|Town/Region||Sierra de las Quijadas National Park|
|Continent||Central and Latin America|
|Date||24 Jan 2014|
The common Chaco tortoise, Chelonoidis chilensis, is a burrow-nesting species found mainly in the ecoregions of Monte and Gran Chaco. To meet the historic demand for tortoises on the pet market, the species is continuously being illegally extracted from nature, as shown by the continuous seizures carried out by local authorities. The species is also threatened because of the expansion of the agricultural frontier and by competition with goats and sheep. Although the species is categorized as Vulnerable by the IUCN and is described for 12 Argentinean protected areas, baseline data on population abundances and distribution is lacking. It is therefore critical for the species conservation to investigate the performance of protected areas (PAs) in their role of protecting the Chaco tortoise. We aim to better understand the species habitat selection, the relative importance of the different threats at a local scale, and to estimate the populations’ abundance within Sierra de las Quijadas National Park.

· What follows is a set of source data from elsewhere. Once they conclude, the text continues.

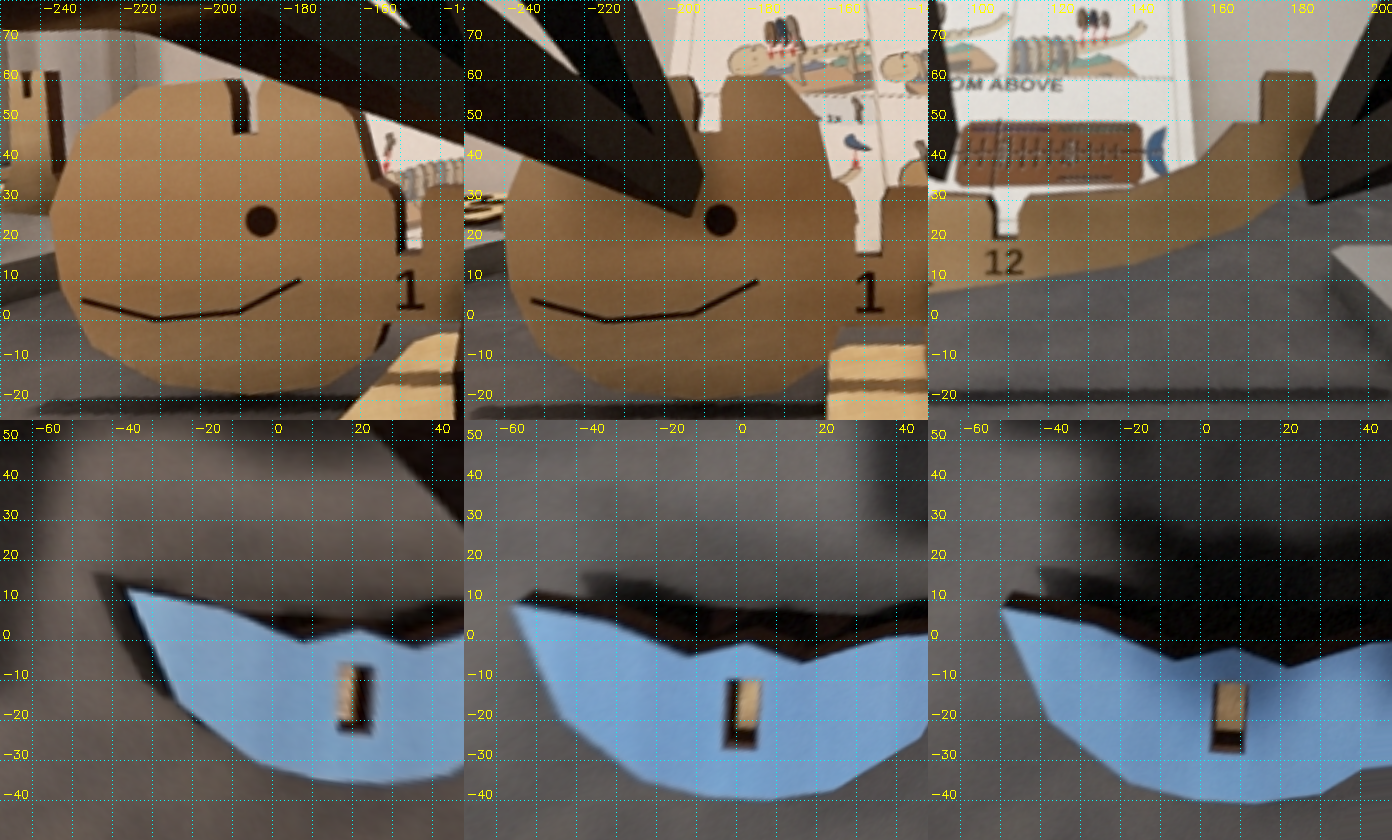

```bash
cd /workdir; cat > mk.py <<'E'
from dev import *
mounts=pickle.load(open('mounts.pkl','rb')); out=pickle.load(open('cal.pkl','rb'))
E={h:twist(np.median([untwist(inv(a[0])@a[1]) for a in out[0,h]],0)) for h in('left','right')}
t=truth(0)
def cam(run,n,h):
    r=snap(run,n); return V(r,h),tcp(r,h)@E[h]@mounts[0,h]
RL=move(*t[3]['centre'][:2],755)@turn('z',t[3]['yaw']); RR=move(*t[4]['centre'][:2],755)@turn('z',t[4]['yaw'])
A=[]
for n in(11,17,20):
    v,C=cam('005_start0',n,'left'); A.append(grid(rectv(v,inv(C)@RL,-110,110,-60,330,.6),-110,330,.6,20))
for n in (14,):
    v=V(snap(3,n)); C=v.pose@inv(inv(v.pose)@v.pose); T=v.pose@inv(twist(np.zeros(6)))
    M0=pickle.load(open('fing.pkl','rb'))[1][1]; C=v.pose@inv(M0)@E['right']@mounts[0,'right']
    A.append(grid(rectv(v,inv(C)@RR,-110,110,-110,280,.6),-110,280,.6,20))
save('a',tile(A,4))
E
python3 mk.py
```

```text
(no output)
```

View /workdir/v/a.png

We will survey one protected area on the core of the specie distribution, and will provide baseline information, decision tools, and viability analysis of the species.
In previous studies, we were able to understand the species climatic requirements at a regional scale and predict the species distribution over Argentina, Paraguay, and Bolivia. We now need systematic local observations of presences, absences and abundance of the tortoises at a local scale. Including variables at a regional scale (e.g. bioclimatic variables) together with local environmental variables that describe the availability of nesting sites, dispersal barriers, or influence of land use would be extremely advantageous to understand the species biology. We will obtain a high resolution map for the species probability of observation and the first quantitative evaluation of the species abundance on the studied National Park. This information will provide a powerful tool for authorities to make decisions and for detection of core areas for special protection needs. This information will help us to develop an education campaign both in local schools and with visitors to the national park, to change peoples perception of the species as a pet.